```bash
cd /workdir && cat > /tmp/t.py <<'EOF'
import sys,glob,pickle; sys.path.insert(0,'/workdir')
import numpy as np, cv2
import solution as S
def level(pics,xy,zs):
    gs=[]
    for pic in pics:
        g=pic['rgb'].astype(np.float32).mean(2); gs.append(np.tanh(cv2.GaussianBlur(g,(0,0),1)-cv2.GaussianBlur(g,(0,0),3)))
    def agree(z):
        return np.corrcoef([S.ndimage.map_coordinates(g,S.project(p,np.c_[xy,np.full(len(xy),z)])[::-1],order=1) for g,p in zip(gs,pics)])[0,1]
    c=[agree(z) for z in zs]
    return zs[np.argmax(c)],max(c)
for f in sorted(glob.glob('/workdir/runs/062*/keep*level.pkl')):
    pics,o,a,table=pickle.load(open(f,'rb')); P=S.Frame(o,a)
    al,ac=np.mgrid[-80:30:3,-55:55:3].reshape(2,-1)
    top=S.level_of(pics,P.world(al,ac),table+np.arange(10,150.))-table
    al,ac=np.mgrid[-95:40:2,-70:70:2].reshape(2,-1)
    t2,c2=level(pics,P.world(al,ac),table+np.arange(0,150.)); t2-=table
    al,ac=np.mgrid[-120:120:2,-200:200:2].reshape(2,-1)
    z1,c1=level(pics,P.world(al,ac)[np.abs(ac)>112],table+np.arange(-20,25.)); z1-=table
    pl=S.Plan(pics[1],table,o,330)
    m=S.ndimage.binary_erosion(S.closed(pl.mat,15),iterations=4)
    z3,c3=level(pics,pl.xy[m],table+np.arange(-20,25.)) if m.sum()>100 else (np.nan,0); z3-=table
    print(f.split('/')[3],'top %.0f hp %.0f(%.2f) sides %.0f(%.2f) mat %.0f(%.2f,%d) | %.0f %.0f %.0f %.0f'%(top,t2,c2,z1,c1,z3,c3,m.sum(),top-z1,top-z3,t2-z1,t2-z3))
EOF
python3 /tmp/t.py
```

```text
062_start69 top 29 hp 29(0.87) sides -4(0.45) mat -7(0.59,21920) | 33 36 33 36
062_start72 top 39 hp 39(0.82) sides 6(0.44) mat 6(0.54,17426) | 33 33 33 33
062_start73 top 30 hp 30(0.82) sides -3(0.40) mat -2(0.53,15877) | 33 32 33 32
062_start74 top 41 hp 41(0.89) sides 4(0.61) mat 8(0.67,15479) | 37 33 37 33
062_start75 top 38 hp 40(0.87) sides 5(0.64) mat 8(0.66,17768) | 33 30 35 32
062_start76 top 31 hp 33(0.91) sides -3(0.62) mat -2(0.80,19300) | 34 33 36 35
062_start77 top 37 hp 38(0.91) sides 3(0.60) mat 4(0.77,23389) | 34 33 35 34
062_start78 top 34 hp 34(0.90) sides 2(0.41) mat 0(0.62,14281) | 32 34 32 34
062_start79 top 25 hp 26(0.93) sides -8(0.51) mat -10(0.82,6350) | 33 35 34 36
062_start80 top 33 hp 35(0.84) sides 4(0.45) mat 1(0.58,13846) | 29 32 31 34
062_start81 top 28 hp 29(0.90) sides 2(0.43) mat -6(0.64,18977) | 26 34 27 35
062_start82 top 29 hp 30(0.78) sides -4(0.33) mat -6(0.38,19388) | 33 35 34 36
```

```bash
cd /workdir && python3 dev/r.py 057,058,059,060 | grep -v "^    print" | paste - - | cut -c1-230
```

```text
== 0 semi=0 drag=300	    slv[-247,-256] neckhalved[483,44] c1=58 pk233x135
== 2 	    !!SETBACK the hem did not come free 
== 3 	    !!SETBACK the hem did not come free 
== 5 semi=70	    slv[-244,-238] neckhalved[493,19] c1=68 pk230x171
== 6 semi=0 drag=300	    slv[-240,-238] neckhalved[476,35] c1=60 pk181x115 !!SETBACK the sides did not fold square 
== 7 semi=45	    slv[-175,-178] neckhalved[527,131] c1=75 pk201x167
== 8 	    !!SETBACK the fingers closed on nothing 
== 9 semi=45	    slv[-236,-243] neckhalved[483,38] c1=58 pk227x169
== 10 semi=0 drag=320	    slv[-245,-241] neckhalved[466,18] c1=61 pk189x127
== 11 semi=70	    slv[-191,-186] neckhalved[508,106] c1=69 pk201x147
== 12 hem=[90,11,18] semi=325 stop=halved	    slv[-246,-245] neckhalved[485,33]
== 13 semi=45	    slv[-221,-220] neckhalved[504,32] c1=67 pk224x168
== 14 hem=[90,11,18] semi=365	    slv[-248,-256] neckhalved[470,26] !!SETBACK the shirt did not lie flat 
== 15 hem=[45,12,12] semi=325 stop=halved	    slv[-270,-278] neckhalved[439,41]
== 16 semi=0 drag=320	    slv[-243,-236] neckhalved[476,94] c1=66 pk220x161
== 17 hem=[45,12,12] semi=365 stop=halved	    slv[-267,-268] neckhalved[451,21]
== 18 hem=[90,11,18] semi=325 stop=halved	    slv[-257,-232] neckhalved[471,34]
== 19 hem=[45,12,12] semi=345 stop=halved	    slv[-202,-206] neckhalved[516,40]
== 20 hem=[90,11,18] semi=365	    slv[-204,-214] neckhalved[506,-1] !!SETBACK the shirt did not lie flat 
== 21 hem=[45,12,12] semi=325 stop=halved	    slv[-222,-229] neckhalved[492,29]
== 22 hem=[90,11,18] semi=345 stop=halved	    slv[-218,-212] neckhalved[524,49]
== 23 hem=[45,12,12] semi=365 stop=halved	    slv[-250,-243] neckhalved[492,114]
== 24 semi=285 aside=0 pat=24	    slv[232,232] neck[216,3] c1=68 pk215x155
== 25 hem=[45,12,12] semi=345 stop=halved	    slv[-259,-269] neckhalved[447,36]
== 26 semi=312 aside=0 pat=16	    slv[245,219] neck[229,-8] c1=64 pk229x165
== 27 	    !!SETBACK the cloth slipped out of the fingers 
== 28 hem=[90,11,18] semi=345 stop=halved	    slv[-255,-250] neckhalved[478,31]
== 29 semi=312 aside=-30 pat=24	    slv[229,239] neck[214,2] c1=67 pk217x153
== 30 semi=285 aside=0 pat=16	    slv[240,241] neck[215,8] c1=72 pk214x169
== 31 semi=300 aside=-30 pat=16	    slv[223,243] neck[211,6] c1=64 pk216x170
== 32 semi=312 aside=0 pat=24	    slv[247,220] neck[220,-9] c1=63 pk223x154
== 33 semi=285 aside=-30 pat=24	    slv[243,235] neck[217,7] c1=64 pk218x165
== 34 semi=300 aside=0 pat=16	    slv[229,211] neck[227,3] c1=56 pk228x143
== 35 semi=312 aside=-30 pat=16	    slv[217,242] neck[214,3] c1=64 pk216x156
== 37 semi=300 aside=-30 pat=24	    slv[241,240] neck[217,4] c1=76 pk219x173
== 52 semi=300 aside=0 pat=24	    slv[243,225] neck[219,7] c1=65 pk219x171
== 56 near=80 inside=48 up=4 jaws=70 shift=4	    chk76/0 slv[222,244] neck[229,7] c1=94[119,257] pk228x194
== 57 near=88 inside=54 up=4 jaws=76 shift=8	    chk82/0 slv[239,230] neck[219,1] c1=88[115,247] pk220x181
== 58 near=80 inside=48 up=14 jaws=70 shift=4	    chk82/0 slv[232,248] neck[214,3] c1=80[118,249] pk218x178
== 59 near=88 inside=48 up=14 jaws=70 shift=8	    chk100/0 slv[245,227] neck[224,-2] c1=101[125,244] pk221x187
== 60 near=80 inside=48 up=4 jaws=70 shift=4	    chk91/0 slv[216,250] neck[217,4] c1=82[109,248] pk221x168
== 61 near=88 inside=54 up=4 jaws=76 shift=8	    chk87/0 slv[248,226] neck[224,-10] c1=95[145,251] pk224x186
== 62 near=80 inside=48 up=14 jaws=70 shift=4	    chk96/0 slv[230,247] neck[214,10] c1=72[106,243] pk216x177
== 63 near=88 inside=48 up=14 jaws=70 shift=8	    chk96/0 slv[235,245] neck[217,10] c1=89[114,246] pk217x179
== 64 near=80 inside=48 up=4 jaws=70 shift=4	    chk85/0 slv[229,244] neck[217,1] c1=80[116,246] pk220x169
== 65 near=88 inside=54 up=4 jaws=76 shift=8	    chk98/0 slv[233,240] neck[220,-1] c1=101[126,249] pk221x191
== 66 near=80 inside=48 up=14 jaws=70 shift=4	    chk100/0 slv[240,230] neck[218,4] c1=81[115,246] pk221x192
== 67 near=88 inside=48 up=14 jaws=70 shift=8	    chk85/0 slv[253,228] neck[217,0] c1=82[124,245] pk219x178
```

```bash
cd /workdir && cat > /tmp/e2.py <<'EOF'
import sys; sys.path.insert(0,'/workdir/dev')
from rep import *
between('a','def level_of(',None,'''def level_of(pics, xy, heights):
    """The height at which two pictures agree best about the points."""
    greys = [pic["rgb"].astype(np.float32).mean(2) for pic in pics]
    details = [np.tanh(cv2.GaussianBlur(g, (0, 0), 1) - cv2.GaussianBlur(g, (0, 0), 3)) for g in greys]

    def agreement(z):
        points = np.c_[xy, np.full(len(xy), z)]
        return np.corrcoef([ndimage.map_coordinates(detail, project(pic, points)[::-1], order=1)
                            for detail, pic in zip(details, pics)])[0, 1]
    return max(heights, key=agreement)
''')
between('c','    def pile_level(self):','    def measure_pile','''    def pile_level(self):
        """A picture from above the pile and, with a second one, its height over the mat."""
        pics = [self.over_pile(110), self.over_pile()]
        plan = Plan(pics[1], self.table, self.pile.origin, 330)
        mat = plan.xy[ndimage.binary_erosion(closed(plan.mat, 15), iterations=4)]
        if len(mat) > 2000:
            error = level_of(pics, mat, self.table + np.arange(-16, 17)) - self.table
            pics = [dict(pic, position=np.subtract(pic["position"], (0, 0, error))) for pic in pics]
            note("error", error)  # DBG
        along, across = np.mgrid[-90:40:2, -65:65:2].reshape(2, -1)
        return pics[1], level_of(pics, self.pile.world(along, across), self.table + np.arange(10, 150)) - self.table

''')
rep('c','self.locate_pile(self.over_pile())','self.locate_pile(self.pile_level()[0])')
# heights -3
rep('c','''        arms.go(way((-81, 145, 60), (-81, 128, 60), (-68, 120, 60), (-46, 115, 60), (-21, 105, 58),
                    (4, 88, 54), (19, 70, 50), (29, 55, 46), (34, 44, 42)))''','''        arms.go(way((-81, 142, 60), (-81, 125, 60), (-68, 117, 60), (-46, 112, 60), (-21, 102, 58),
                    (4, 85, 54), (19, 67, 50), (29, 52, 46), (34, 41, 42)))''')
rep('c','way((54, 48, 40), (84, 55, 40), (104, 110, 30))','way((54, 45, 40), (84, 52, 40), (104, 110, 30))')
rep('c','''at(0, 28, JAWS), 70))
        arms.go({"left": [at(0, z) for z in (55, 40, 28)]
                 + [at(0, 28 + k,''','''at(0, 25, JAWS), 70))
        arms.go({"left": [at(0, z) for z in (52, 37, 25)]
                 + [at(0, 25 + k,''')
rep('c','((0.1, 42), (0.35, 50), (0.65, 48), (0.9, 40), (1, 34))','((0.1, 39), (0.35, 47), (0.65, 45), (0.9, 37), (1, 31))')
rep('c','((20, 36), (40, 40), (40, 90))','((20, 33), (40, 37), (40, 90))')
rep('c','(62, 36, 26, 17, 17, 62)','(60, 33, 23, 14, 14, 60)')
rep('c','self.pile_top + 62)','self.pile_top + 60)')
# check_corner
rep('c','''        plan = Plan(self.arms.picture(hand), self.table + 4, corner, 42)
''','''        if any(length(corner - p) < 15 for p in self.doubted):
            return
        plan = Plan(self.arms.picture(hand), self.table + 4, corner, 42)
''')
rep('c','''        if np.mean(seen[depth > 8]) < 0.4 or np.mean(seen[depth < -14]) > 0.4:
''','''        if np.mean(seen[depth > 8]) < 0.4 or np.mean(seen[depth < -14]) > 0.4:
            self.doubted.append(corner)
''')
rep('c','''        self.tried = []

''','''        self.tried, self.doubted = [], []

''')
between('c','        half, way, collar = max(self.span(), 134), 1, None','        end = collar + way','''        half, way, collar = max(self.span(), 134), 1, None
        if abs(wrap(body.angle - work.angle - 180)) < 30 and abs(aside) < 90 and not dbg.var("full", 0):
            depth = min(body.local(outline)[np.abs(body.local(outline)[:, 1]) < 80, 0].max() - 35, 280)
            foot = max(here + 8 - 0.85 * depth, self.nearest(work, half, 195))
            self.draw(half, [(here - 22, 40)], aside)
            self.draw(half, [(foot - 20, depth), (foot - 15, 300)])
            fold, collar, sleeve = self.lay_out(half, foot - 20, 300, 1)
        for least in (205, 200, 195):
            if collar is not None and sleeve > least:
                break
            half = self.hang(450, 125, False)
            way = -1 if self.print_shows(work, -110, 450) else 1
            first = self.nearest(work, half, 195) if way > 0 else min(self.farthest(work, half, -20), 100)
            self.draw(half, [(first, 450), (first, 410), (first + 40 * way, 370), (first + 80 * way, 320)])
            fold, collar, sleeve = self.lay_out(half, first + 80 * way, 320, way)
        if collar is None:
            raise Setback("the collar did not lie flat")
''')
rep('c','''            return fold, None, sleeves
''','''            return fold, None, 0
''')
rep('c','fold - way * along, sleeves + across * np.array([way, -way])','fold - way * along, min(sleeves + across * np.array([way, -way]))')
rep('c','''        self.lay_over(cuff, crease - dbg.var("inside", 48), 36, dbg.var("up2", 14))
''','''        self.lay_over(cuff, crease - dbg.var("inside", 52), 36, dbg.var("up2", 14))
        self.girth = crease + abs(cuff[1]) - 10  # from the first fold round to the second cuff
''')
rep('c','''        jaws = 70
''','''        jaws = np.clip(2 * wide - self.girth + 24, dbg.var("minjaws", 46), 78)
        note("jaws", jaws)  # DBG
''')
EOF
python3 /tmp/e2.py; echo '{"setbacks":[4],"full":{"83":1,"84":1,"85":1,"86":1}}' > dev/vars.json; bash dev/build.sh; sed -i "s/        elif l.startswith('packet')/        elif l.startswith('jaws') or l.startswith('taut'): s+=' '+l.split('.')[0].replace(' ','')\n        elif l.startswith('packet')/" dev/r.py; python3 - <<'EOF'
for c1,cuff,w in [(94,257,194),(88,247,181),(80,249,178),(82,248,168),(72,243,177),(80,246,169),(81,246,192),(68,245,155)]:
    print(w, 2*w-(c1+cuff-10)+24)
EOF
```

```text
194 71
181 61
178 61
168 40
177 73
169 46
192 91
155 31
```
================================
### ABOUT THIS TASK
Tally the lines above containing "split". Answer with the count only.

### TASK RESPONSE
2